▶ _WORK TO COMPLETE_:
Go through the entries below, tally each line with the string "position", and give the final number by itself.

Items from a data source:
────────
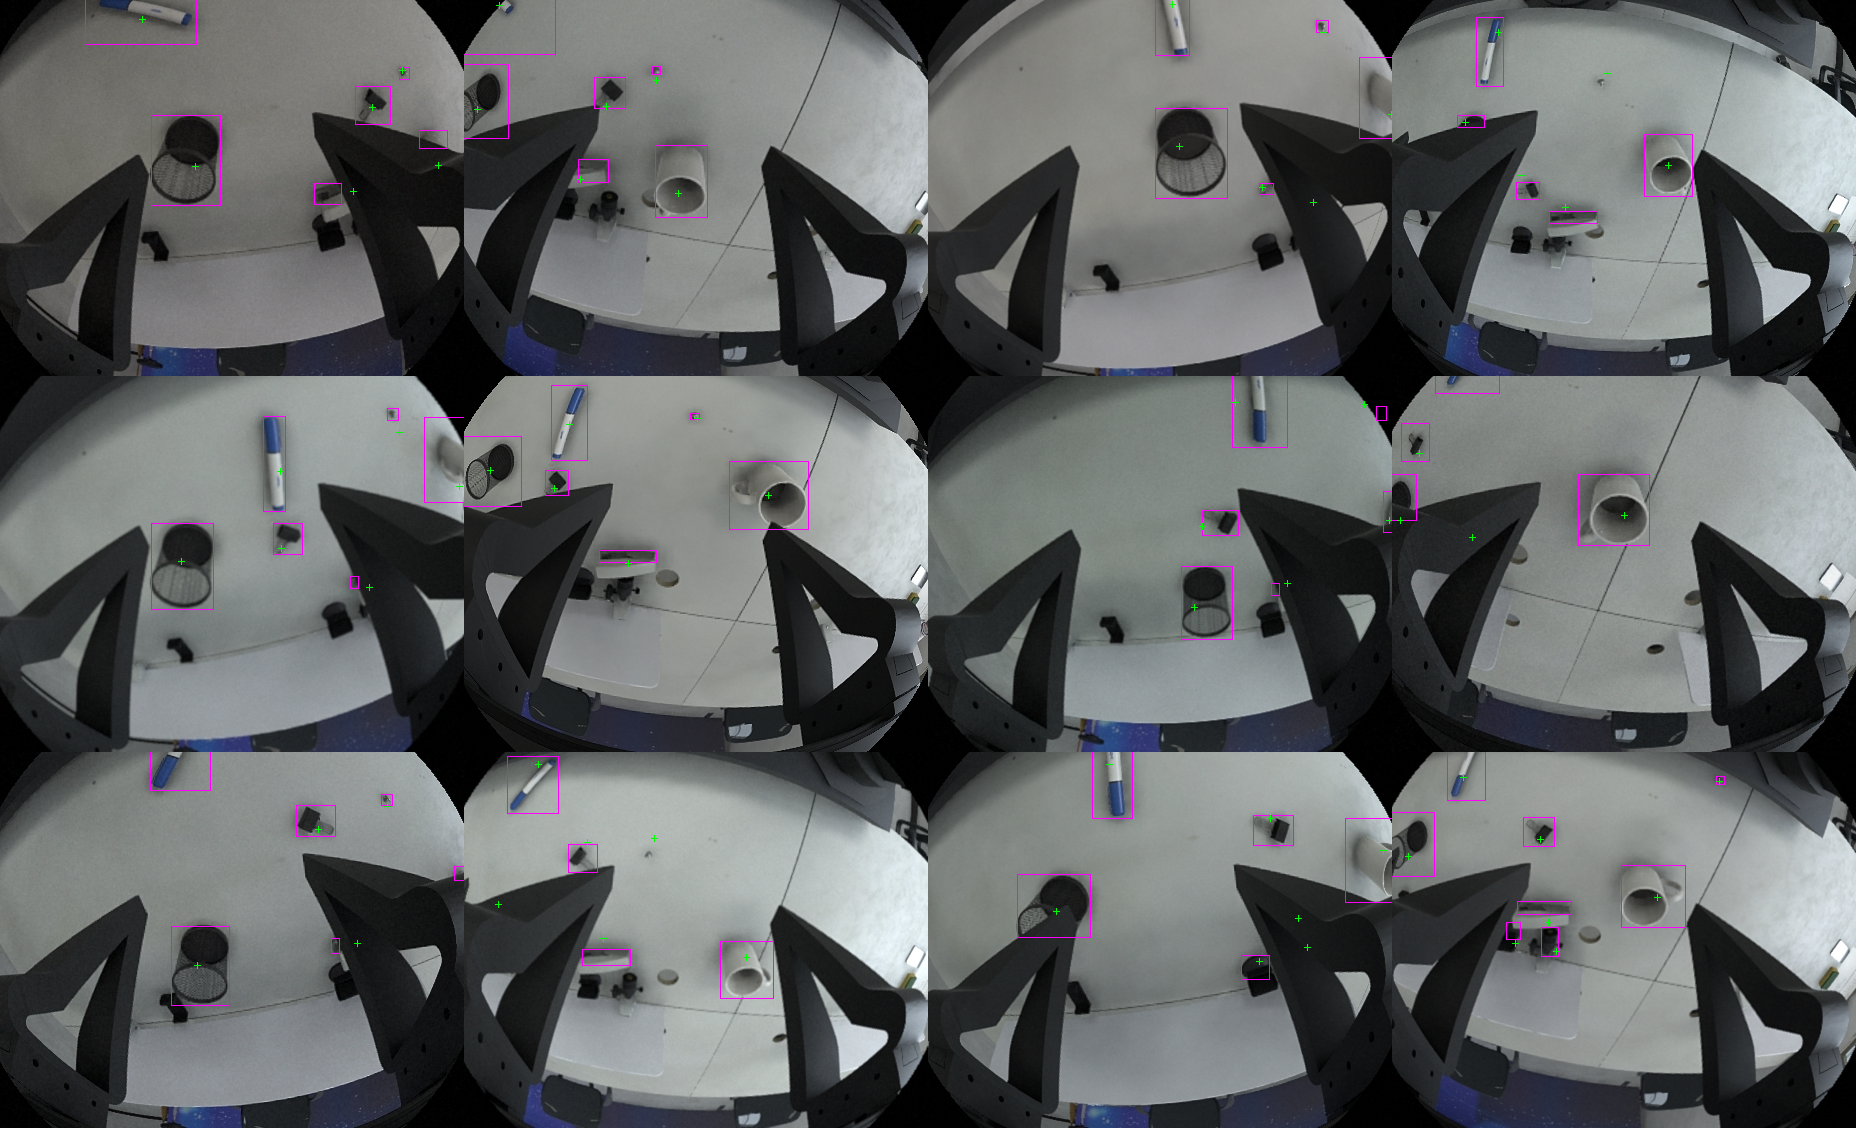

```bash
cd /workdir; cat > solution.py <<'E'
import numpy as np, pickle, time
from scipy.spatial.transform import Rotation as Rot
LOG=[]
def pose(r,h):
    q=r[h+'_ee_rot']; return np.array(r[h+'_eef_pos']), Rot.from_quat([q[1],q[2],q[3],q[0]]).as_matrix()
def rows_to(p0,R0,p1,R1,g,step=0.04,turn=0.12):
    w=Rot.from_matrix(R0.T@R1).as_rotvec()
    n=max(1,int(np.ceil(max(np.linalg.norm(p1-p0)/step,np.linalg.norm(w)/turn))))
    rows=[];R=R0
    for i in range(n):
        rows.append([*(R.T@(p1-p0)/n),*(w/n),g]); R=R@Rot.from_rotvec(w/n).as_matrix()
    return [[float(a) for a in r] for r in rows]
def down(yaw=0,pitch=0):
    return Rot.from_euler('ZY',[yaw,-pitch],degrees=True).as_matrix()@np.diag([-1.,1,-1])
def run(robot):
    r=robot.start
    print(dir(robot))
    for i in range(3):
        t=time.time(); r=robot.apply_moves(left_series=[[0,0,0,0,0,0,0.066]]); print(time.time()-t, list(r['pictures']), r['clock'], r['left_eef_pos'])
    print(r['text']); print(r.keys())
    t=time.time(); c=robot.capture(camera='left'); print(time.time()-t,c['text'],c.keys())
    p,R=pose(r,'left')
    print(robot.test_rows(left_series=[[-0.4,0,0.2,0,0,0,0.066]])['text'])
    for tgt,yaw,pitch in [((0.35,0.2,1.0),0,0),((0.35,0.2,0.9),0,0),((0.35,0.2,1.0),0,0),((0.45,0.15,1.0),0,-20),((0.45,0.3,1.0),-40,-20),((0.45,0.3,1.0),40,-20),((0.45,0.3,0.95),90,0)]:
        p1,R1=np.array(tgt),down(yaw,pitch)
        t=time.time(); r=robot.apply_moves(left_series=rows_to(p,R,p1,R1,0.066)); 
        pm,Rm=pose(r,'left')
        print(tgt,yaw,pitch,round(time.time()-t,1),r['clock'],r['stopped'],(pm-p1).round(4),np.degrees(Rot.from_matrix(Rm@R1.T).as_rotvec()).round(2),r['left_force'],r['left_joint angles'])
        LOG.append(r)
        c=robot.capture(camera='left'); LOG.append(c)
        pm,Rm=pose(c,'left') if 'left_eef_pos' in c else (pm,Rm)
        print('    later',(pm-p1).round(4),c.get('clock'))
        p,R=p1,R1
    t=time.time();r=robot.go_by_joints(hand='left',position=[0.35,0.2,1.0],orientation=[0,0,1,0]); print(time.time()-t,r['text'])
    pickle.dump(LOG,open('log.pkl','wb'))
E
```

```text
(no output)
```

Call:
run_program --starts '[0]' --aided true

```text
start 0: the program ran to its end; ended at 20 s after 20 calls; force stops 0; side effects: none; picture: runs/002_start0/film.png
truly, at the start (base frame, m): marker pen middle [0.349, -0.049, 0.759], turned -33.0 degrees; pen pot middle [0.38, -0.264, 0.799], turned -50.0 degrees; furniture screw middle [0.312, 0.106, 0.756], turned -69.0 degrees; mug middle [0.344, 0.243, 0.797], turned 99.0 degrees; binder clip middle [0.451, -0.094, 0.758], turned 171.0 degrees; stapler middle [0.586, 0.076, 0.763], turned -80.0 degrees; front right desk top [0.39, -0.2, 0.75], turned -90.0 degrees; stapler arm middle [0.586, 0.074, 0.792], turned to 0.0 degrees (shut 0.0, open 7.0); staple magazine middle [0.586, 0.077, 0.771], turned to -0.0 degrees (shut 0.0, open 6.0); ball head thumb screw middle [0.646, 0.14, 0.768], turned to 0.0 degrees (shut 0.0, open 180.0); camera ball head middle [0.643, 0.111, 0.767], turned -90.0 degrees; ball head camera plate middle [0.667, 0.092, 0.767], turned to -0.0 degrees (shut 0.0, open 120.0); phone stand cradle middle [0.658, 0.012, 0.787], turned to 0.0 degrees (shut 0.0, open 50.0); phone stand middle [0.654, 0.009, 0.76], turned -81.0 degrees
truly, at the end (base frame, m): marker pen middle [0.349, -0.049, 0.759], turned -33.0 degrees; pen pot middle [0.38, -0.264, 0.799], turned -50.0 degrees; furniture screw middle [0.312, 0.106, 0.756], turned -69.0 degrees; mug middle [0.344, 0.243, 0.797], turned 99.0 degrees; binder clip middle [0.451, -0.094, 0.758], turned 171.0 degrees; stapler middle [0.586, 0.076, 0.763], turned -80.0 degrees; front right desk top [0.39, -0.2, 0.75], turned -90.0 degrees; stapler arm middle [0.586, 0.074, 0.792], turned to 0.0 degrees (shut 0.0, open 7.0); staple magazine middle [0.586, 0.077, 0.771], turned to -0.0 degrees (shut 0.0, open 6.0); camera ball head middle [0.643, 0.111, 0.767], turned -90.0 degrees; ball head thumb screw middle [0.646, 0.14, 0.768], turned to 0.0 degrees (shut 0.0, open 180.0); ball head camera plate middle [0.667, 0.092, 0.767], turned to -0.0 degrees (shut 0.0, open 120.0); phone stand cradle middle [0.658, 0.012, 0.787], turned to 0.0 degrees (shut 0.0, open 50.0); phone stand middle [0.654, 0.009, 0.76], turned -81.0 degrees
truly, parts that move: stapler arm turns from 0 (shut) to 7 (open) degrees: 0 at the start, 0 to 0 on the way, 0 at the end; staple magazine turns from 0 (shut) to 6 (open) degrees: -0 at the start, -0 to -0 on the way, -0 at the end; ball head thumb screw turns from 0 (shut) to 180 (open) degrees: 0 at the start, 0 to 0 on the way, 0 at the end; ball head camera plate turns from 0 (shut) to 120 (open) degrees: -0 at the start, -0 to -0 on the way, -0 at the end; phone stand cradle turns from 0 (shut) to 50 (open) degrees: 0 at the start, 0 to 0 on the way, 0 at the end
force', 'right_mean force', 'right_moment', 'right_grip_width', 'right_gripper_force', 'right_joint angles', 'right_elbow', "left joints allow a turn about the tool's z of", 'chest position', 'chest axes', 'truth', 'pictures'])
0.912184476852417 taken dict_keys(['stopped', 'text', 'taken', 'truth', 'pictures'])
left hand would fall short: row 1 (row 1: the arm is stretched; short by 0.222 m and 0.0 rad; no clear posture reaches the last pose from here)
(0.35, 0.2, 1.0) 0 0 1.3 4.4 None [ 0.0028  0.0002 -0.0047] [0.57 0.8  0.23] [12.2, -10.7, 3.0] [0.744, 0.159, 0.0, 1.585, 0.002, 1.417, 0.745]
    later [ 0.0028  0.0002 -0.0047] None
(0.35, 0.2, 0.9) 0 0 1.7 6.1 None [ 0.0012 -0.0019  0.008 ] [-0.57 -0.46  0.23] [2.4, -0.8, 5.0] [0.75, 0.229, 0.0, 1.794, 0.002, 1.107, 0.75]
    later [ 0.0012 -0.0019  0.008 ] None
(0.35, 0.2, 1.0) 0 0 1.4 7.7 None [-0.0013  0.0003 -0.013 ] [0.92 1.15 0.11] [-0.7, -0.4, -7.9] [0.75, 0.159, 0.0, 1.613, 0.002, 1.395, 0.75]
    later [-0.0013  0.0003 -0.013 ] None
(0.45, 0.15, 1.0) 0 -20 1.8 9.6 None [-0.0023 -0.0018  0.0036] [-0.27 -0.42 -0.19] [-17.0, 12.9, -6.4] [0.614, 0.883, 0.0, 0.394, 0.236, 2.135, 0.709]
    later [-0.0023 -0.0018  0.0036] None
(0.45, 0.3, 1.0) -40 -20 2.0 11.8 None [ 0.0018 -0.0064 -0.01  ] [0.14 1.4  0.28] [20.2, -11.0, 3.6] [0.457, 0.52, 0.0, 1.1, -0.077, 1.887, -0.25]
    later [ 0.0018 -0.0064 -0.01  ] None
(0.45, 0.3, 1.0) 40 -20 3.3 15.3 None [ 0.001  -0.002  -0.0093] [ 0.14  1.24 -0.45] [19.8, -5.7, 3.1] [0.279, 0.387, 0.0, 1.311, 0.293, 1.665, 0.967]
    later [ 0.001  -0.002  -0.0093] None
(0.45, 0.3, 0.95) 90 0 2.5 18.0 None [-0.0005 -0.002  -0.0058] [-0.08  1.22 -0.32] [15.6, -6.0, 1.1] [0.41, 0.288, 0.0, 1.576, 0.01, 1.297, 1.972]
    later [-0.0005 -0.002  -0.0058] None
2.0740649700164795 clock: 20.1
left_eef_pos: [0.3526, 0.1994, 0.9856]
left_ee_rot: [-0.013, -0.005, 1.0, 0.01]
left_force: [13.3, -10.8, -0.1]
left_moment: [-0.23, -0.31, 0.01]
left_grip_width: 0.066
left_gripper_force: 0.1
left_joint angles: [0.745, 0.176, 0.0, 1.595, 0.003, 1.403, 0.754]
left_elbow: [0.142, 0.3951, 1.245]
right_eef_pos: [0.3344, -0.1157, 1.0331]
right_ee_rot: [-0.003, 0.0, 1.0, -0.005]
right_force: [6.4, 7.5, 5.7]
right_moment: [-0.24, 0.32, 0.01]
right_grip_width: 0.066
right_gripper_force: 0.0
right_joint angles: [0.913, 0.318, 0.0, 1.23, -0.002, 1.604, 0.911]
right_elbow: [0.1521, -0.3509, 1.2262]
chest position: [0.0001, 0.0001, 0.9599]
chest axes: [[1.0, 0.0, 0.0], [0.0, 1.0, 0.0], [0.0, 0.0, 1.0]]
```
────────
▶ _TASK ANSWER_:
3